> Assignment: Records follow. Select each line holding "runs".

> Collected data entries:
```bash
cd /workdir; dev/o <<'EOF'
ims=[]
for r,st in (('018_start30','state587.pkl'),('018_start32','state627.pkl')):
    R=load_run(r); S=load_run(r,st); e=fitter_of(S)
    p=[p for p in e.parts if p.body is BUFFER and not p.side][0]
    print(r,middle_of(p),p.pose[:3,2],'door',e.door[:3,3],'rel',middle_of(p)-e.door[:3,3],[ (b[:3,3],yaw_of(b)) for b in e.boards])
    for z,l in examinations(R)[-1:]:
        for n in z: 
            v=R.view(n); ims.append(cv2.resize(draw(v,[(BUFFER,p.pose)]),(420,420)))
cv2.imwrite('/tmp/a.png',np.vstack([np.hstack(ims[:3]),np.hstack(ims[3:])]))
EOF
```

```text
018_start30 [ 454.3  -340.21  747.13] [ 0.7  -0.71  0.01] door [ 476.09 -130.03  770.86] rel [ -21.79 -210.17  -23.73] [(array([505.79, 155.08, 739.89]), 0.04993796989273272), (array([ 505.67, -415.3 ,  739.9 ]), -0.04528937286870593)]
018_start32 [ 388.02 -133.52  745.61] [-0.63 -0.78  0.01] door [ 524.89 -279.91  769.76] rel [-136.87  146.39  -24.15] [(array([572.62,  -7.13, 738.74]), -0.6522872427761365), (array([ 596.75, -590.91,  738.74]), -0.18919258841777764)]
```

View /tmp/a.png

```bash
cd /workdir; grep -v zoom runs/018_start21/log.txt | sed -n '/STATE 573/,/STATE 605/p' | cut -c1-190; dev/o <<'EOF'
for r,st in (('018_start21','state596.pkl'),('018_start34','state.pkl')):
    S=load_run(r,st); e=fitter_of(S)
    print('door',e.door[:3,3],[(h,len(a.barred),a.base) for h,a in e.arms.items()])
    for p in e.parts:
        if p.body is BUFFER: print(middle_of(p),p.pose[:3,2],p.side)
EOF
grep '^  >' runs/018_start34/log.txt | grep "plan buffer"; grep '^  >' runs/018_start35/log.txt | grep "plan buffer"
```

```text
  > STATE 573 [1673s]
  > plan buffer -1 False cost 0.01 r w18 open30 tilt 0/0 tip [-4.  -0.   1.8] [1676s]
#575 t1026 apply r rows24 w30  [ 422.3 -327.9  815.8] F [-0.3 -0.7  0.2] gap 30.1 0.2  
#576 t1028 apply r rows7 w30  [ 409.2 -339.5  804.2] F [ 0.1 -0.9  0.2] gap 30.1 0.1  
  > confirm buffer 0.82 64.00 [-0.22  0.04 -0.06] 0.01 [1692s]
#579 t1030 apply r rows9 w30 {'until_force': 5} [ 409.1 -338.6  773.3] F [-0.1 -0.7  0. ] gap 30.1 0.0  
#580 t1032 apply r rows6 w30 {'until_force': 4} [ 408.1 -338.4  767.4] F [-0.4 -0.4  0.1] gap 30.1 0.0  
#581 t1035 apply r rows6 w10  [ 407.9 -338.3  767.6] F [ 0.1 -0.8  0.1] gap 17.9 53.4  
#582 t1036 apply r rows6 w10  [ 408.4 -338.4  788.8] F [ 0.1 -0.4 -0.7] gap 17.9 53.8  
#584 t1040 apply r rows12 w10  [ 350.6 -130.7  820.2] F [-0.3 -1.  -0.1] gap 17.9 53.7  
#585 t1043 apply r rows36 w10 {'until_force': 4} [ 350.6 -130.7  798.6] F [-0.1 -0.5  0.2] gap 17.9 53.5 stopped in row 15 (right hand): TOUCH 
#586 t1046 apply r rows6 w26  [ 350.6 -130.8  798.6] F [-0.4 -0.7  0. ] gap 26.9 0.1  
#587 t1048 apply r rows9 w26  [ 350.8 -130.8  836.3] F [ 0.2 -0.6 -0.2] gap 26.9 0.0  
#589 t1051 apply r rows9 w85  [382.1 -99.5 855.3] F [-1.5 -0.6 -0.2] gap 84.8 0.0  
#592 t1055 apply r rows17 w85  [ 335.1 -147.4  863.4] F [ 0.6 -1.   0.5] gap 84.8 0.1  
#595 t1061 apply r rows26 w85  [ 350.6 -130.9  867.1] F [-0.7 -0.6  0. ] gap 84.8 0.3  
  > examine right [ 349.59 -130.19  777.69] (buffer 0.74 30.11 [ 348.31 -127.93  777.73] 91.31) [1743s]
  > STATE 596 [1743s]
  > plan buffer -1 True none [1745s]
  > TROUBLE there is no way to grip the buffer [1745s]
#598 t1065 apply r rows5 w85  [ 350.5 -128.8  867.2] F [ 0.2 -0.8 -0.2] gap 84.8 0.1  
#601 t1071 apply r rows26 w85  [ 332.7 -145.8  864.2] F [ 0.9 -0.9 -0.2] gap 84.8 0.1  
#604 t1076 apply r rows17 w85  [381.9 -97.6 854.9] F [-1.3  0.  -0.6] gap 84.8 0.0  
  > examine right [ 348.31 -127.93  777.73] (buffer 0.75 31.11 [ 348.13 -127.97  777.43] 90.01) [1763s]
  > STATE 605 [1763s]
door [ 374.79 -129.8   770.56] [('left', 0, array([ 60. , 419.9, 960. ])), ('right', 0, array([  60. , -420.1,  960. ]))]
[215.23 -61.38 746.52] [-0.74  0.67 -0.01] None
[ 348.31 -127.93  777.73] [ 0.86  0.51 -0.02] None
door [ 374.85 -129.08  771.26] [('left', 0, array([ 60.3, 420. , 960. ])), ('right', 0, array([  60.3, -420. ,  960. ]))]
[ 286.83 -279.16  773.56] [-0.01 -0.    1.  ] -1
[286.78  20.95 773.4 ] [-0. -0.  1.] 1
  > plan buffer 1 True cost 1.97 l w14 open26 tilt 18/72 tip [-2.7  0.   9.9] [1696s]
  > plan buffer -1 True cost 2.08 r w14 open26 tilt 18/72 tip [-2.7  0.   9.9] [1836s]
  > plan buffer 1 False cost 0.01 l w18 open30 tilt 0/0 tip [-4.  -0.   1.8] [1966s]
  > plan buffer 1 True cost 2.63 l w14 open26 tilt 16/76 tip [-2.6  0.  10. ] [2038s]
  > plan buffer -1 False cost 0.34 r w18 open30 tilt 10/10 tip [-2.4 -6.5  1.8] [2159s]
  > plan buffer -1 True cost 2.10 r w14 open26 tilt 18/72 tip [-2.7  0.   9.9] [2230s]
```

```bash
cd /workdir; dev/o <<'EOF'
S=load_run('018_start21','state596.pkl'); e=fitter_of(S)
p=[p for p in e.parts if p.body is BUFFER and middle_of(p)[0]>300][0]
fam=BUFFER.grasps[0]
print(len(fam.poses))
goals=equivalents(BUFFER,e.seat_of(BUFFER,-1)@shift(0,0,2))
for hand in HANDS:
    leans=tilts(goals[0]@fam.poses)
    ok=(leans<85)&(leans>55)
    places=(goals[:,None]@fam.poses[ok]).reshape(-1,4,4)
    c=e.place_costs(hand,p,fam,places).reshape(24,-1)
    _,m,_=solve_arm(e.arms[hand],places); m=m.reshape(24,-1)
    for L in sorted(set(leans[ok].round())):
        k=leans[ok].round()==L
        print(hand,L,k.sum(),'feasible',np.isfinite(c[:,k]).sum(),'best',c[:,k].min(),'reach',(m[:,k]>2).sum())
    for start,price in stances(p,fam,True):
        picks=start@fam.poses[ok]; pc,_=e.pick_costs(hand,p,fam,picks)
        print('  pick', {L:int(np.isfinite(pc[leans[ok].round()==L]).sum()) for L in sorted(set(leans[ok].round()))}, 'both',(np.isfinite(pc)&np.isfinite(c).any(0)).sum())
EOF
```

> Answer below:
cd /workdir; grep -v zoom runs/018_start21/log.txt | sed -n '/STATE 573/,/STATE 605/p' | cut -c1-190; dev/o <<'EOF'
grep '^  >' runs/018_start34/log.txt | grep "plan buffer"; grep '^  >' runs/018_start35/log.txt | grep "plan buffer"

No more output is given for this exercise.